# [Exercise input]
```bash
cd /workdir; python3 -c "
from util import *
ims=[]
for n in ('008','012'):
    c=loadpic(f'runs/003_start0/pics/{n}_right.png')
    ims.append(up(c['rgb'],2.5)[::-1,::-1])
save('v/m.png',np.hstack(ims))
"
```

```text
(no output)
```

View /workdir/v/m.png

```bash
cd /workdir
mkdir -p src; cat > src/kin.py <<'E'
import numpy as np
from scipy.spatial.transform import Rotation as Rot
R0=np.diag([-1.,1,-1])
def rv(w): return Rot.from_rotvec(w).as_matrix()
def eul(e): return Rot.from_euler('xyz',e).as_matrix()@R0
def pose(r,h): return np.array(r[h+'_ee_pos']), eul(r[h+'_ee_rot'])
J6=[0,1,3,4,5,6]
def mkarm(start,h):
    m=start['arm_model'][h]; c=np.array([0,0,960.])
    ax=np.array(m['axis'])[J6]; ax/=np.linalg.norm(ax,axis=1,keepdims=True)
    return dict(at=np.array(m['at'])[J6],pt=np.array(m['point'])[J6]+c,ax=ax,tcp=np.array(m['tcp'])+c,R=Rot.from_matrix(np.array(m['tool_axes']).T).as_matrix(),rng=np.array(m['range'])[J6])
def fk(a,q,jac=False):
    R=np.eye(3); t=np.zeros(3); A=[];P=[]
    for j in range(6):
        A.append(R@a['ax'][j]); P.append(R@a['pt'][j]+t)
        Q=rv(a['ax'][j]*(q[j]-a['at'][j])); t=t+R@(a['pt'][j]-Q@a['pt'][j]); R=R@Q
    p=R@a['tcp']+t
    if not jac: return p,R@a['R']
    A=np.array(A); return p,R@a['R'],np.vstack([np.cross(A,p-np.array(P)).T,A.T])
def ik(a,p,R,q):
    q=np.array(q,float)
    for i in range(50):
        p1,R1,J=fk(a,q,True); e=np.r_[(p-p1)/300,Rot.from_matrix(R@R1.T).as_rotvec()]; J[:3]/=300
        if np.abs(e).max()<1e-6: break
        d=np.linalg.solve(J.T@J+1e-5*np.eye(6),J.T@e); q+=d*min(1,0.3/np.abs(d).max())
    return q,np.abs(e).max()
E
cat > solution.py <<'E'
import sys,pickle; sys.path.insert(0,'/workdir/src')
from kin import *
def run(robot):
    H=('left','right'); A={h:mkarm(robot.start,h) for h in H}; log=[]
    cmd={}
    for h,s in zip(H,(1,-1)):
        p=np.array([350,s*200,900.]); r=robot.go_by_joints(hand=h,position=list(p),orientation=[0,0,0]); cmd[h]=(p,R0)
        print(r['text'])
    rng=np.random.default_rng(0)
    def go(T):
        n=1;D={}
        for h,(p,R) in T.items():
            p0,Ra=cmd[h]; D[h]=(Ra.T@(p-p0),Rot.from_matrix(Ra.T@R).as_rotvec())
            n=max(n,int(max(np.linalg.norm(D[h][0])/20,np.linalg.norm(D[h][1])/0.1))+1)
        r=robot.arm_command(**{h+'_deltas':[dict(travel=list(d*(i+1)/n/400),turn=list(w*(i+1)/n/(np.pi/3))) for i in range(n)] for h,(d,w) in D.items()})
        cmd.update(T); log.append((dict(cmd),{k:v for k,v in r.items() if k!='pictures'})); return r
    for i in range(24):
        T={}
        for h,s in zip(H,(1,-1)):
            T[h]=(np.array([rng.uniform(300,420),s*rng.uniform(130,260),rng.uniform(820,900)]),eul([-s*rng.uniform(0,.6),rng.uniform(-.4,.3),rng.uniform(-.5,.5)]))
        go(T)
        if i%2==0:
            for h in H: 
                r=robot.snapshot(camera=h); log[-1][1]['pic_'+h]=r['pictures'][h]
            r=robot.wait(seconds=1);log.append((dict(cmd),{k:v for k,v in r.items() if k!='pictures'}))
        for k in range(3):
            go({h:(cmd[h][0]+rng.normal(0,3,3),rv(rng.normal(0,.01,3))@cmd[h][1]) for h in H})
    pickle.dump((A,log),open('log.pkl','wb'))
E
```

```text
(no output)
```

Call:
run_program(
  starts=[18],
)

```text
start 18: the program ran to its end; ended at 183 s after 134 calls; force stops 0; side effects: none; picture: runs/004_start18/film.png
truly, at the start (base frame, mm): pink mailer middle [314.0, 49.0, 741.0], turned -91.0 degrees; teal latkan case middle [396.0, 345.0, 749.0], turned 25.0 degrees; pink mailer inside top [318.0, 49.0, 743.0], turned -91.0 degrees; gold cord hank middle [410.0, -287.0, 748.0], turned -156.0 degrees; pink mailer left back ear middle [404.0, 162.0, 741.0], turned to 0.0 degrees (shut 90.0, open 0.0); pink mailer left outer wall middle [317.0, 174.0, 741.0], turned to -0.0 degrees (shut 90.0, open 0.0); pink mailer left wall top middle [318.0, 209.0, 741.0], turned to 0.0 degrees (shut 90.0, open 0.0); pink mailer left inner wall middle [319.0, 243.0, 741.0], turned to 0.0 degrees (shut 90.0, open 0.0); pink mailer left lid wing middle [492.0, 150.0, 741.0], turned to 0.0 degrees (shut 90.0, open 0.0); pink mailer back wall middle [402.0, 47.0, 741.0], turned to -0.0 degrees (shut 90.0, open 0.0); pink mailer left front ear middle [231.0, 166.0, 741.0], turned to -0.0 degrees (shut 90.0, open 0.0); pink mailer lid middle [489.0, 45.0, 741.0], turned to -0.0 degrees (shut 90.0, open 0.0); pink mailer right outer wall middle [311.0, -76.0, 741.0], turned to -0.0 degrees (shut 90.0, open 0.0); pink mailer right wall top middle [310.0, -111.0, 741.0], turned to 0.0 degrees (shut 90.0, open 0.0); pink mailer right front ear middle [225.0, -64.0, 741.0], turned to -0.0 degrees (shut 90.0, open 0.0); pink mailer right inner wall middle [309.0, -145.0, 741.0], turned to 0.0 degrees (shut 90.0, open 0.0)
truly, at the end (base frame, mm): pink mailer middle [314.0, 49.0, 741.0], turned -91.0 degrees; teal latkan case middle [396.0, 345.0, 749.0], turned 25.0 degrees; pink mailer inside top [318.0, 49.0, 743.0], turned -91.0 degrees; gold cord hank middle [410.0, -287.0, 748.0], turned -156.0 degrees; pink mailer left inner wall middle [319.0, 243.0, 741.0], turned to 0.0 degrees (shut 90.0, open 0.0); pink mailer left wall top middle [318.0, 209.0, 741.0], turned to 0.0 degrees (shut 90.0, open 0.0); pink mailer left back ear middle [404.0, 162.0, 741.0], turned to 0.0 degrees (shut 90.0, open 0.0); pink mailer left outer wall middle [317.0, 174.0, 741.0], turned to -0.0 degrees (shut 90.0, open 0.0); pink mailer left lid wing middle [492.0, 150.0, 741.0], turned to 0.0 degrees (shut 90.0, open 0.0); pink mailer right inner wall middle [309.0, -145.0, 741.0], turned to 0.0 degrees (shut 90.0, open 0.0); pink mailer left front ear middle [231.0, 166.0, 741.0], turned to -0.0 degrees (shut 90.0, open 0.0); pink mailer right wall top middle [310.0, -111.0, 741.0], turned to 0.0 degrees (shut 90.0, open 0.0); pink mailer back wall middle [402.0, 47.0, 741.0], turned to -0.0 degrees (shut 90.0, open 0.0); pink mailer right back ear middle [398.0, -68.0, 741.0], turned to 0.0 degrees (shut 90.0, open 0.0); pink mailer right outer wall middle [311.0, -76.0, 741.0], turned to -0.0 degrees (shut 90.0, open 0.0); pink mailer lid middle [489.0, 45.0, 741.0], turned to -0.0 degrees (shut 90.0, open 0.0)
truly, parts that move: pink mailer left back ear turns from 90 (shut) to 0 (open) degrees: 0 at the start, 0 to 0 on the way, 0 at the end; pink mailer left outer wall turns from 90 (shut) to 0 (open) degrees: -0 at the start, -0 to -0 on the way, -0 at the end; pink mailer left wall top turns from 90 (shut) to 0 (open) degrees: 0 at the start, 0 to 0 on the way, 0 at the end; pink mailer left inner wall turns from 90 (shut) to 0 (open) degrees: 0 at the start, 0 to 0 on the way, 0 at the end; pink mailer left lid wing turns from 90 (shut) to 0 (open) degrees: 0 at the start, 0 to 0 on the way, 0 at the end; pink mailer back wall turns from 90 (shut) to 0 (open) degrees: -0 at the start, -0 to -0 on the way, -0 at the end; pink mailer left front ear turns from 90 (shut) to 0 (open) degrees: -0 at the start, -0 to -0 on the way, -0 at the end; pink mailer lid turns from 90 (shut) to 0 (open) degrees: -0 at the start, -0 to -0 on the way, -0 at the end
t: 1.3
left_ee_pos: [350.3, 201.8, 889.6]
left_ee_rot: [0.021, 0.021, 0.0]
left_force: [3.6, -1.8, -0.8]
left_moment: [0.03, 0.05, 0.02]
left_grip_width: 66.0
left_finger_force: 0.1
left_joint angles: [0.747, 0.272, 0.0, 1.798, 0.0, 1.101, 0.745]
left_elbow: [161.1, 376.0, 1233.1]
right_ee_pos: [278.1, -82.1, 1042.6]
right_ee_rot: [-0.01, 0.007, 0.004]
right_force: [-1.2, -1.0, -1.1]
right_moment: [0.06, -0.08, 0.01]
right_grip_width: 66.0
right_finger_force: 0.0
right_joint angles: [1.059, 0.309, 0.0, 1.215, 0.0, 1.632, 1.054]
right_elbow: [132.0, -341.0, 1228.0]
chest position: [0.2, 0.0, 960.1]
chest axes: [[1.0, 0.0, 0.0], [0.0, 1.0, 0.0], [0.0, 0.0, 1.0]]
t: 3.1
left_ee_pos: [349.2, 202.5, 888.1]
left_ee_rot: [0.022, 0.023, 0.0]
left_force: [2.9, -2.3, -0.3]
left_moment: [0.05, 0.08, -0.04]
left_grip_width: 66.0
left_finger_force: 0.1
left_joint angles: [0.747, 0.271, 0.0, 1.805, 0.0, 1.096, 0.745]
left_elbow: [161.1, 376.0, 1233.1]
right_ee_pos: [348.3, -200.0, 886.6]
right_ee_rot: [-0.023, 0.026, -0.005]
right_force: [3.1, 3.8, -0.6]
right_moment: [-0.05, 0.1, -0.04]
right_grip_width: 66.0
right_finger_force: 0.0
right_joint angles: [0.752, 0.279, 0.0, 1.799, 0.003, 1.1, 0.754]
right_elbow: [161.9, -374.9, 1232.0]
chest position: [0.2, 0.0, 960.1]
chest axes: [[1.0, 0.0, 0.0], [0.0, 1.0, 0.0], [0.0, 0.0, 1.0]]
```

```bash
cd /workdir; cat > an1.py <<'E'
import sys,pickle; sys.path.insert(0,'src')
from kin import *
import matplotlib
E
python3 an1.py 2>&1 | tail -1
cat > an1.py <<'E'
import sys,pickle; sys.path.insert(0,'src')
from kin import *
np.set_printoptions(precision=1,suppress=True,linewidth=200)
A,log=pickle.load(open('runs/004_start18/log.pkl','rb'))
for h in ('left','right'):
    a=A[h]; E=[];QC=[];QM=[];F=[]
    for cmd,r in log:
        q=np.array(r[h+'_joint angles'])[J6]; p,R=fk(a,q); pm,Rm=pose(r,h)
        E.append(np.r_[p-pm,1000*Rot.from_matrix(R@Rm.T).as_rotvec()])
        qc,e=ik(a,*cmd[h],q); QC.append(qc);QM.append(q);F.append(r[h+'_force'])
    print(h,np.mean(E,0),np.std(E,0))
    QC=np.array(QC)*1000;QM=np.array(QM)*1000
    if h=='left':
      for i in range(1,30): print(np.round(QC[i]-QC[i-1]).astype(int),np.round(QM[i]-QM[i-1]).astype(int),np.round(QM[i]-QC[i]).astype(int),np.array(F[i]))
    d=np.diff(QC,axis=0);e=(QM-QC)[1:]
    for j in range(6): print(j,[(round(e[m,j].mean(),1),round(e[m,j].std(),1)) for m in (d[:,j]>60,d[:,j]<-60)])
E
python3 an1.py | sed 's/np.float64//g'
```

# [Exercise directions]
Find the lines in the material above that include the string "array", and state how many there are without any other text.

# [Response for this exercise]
11